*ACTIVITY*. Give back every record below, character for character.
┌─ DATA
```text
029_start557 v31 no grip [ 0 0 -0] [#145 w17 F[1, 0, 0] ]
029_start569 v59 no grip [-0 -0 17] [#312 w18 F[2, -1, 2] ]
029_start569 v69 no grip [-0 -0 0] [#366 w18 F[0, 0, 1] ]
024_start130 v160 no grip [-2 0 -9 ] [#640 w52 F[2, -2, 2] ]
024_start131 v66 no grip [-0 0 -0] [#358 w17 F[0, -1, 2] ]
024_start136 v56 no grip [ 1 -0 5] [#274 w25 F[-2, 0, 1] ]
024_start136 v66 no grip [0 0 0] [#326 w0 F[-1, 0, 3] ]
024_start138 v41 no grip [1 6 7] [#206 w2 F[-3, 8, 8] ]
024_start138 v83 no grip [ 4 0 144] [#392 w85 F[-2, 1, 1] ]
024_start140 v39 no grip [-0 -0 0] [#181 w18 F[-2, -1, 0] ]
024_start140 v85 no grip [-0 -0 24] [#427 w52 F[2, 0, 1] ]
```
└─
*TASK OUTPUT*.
```text
029_start557 v31 no grip [ 0 0 -0] [#145 w17 F[1, 0, 0] ]
029_start569 v59 no grip [-0 -0 17] [#312 w18 F[2, -1, 2] ]
029_start569 v69 no grip [-0 -0 0] [#366 w18 F[0, 0, 1] ]
024_start130 v160 no grip [-2 0 -9 ] [#640 w52 F[2, -2, 2] ]
024_start131 v66 no grip [-0 0 -0] [#358 w17 F[0, -1, 2] ]
024_start136 v56 no grip [ 1 -0 5] [#274 w25 F[-2, 0, 1] ]
024_start136 v66 no grip [0 0 0] [#326 w0 F[-1, 0, 3] ]
024_start138 v41 no grip [1 6 7] [#206 w2 F[-3, 8, 8] ]
024_start138 v83 no grip [ 4 0 144] [#392 w85 F[-2, 1, 1] ]
024_start140 v39 no grip [-0 -0 0] [#181 w18 F[-2, -1, 0] ]
024_start140 v85 no grip [-0 -0 24] [#427 w52 F[2, 0, 1] ]
```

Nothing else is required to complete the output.